Первая возможность (растворить всё в познании) обретает свой высший опыт в «Ночной песне» (ТГЗ, 75). Эта «песнь влюблённого» есть плач Ницше от одиночества, плач в сознании светлой истины, когда он не любим и уже не может любить, но терзается в готовности воли к любви, в каком-то неопределённом, бесприютном, угрюмом любовном томлении: «Я — свет; ах, если бы быть мне ночью! … Но я живу в своём собственном свете, я вновь поглощаю пламя, что исходит из меня. Я не знаю счастья берущего … Ночь: ах, зачем я должен быть светом! И жаждою тьмы! И одиночеством!» (ТГЗ, 75–76). Здесь обретает голос неслыханный опыт, пережитый Ницше, который «из-за преизбытка света и власти, из-за своей солнечной натуры обречён не любить» (ЭХ, 751). Это истина, которая остаётся при себе самой и в себе самой осуществляется.

Таковы муки, причиняемые истиной, этим изнуряющим светом, словно сущность её не преображается в чистом духе, но застывает в некоем призрачном существовании того, чего уже нет.

Но и вторую возможность (раствориться в вещах — смерть) Ницше в том же контексте затронул посредством некоего символа. Он говорит о «Ночной песне»: «Ответом на такой дифирамб солнечного уединения в свете была бы Ариадна … Кто, кроме меня, знает, что такое Ариадна!» (ЭХ, 752).

Ариадна, лабиринт, Минотавр, Тесей и Дионис, ко всей этой мифической сфере Ницше с загадочной многозначительностью вновь и вновь прибегает, когда хочет коснуться последних тайн истины: истина есть смерть или то воодушевляемое страстью к истине иное, которое опять-таки оборачивается смертью.

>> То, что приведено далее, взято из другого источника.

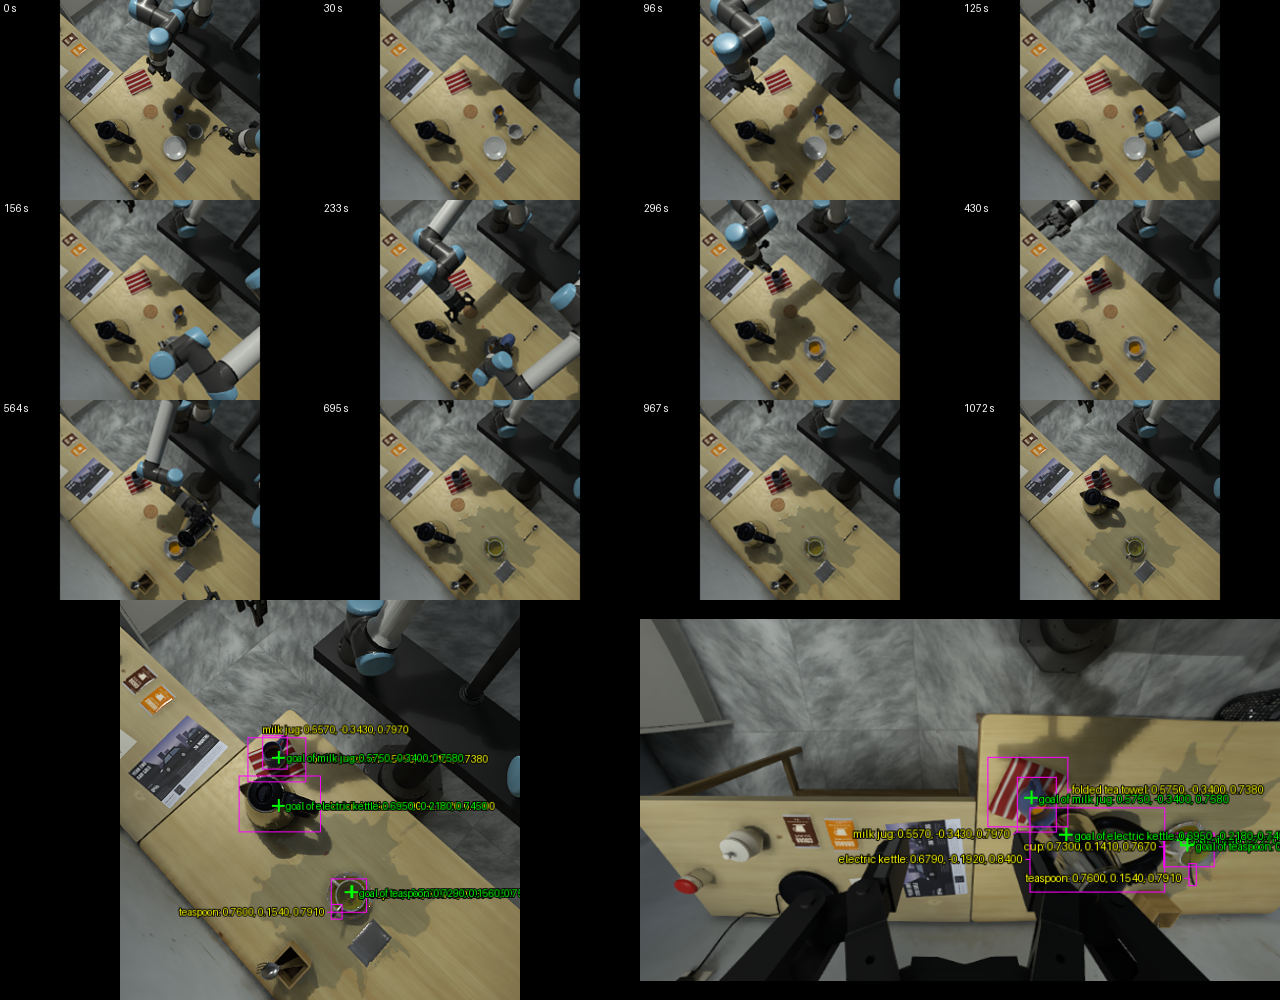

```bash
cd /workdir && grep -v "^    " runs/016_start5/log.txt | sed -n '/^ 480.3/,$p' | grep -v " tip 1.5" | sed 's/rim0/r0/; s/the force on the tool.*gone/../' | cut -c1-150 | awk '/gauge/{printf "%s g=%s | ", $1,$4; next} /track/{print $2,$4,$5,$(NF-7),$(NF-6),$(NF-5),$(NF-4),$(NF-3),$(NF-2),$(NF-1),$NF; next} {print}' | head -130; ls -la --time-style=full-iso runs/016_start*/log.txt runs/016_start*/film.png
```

Цель и удел познающего — лабиринт, из переходов которого убежать невозможно и где ждёт гибель от рук Минотавра. Кто потому покушается на полную независимость познания «без надобности, тот доказывает, что он, вероятно, не только силён, но и смел до разнузданности. Он вступает в лабиринт, он в тысячу раз увеличивает число опасностей, которые жизнь сама по себе несёт с собою; из них не самая малая та, что никто не видит, как и где он заблудится, удалится от людей и будет разорван на части каким-нибудь пещерным Минотавром совести. Если такой человек погибает, то это случается так далеко от области людского уразумения, что люди этого не чувствуют и этому не сочувствуют, — а он уже не может больше вернуться назад» (ПТСДЗ, 265). Презрительно отворачивается этот новый независимый философ от прежних философов, учивших пути к счастью и добродетели: «Ведь куда, в какую сторону отходит наш брат, становясь философом … становясь призраком!? Не для того ли он это делает, чтобы освободиться от добродетели и счастья? — Мы по природе слишком счастливы, слишком добродетельны, чтобы не было маленького искушения в том, чтобы стать философами — т. е. имморалистами и авантюристами … У нас есть собственный интерес к лабиринту, мы домогаемся знакомства с господином Минотавром» (16, 437). Философ «из года в год и день и ночь проводит время наедине со своей душой в интимных ссорах и диалогах, … сидя в своей пещере — а она может быть и лабиринтом, но также и золотым рудником» (ПТСДЗ, 400).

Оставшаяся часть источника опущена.